Kinosaki Onsen befindet sich wiederum im Norden der Präfektur Hyogo direkt an der Küste des Japanischen Meeres. Dabei handelt es sich um eines der beliebtesten Onsen der Kansai-Region. Man entdeckt die heißen Quellen im achten Jahrhundert. Seitdem entwickelte sich der Ort zu einer altmodischen Onsen-Stadt.

Kinosaki Onsen
Kinosaki Onsen (C) Samchan91 • CC BY-SA 4.0

Mit Kitano-cho – auch Kitano Ijinkan genannt – befindet sich ein historisches Viertel in Kobe. Die Kulisse bietet Touristen viele ausländische Residenzen aus Japans später Meiji- und früher Taisho-Zeit. Einige der Häuser dienen weiterhin als Residenz, viele sind jedoch nur für Touristen zugänglich, was das Viertel zu einem attraktiven Touristengebiet macht.

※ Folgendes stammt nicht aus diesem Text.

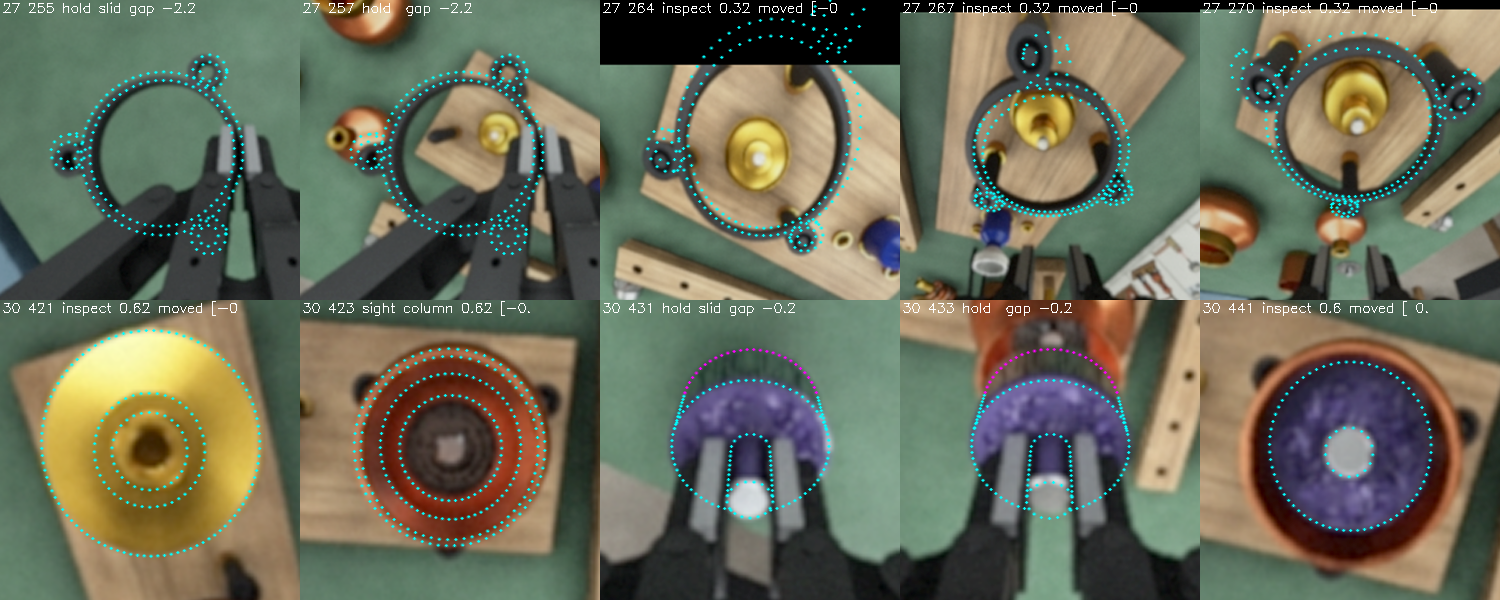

Zu guter Letzt mag auch Sorakuen, ein traditioneller japanischer Garten in Kobe, ein Besuch wert sein. Er gehörte einst zur Residenz von Kodera Kenkichi, ein ehemaliger Mayor aus Kobe. Seit 1941 ist der Garten für die Öffentlichkeit zugänglich.

Weitere Informationen:

Legende

  • [*] Die Abschaffung der Han und die damit verbundene Errichtung der Präfekturen ist eine im Jahre 1871 durchgeführte Reformmaßnahme. Bei dieser ersetzte die Meji-Regierung die feudalen Han der Edo-Zeit durch eine zentrale Verwaltung. Die Maßnahme gilt als wichtigster Schritt, der zur Meiji-Restauration beitrug.